Archive for the ‘Antarctica’ Category

Another Brief Update

Saturday, April 12th, 2008

I’m writing from Ontario, California, where the parking lot of the Denny’s nearby is full on a Saturday night.

  • I did not apply for work in Antarctica this year. I want to be home for a while. (Even as I enter my second week of a six week road trip…)
  • I’m headed next to Albuquerque for a 5-day panchakarma treatment at the Auyervedic Institute.
  • Still not sure who I am voting for. (If you want the correct English, I think it would be this: Still not sure for whom I am voting.)
  • Today, this very day, I saw for the first time the Sarah Silverman and Matt Damon video “I’m fuckin’ Matt Damon.” I must be getting old.
  • I’m really enjoying life these days, except for being a little run down. There’s so much to do, who has time to sleep?

Antarctica Update: Standby

Friday, September 28th, 2007

Well, things couldn’t be better. I accepted an offer as an Alternate. I passed my medical and dental qualifications (PQ), my background check (marching in a few protests didn’t mess me up), and all the other stuff they do.
Getting past all these hurdles is great news. Although it doesn’t make sense for me to go to the ice this year, I am much closer to going when it does make sense.

Day Trip to Denver

Sunday, April 15th, 2007

My 12-hour trip to Denver was certainly not ecologically justified. There’s no way to justify it, but I went anyway. I am applying again to work in Antarctica.
On Friday, April 13, I flew from San Jose to Denver for the Polar Services Job Fair. I had already applied for the job I wanted, Computer Tech, plus a couple of other backup positions. The purpose of going to the job fair this year seemed to me to prove my level of interest in the job and in working in Antarctica. I learned what I needed to know last year at the same fair.
A light, non-sticking snow was falling in Denver when I arrived. I made my way, with some difficulty founded on bad directions, to the suburban Centennial building. I talked with the people I needed to, including some people for backup positions, hung around a bit, then headed back to the airport. I caught an earlier flight back to San Jose and that was that.
The job would be working for Raytheon, who is the contractor for the services for the National Science Foundation. Raytheon’s not exactly in alignment with my values, but the world is not a simple place.

Polar Services Job Fair – 2006

Monday, April 10th, 2006

I learned a lot attending the Polar Services Job Fair:
- Income in Antarctica is taxable.
-Dishwashers & Dining Room Attendants have it pretty hard.
-The community is tight, like the backpacking community: some people who had worked on the ice before came to the job fair like former hikers go to the ADZPCTKO. It’s a way to get a fix, to see old friends, and be with other wierdos just just like me. Or in my case, just like I want to be.

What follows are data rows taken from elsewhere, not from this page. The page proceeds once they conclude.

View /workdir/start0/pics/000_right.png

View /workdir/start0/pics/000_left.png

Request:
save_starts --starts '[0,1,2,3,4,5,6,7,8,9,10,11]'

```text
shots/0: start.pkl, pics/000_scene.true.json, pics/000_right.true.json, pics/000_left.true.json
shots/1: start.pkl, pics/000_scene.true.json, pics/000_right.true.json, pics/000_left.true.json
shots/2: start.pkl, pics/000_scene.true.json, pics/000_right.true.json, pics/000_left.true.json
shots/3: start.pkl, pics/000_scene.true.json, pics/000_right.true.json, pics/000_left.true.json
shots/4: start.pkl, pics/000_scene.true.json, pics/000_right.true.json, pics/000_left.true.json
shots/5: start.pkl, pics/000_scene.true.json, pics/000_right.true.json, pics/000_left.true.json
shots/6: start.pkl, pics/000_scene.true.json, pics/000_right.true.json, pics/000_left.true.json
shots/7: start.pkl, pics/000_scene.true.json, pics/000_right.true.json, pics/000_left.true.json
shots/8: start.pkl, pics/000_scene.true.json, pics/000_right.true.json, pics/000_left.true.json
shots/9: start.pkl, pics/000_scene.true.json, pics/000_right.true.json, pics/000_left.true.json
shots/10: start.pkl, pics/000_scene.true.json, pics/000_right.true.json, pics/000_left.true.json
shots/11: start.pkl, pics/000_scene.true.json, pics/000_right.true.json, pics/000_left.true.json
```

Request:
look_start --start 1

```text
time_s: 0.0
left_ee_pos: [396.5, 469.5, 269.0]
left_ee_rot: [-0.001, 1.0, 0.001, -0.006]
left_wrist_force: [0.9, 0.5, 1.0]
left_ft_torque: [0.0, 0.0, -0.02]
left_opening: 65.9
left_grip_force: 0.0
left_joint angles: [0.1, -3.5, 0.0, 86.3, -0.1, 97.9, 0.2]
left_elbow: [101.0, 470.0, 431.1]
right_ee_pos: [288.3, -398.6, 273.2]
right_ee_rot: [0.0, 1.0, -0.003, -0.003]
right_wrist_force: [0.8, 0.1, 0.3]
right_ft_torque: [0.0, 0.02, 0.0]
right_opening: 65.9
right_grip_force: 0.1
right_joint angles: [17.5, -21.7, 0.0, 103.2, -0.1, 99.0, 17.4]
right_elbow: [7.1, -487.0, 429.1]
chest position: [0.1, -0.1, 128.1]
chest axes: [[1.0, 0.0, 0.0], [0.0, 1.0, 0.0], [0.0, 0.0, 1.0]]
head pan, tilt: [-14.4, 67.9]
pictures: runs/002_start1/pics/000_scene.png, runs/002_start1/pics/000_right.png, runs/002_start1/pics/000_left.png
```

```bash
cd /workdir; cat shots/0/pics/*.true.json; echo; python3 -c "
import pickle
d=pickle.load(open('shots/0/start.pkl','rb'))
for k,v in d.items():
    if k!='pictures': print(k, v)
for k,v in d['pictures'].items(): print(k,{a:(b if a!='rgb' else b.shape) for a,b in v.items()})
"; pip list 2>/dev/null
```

I drove from South-Central Denver to nowhere, otherwise known as Centennial, a horrible place where nothing is at human scale. Falling snow contributed grey dreariness of the place.
This was my second job fair. This time, I really wanted a job. When I had first conceived of working in Antarctica, I thought, “Hell, I’ll wash dishes if I have to. I just want to go.” It became less true as I discovered that I could use other skills, like my computer skills, to get paid to have an adventure. Then the perfect job came across my inbox: Computer Tech. It’s what I do now with only one stretch. An easy-to-learn stretch.

I made my way past the orientation to the IT desk. I’d heard that line at the Polar Services Job Fair could be 2 hours long. My early arrival and specialized skill saved me a wait. I heard nothing but good news. I grew encouraged and got a great reality check: It’s definitely possible that I could be working in Antarctica this season.

People who go to Antarctica fall into two distinct camps: Grantees and everybody else. Grantees are the raison d’être for everybody else. Any country’s presence in Antarctica can be, by treaty, only for scientific purposes. The US presence is through the National Science Foundation, which generates grantees. Everybody else is there in support of the NSF. It seems it’s pretty much a one to one ratio.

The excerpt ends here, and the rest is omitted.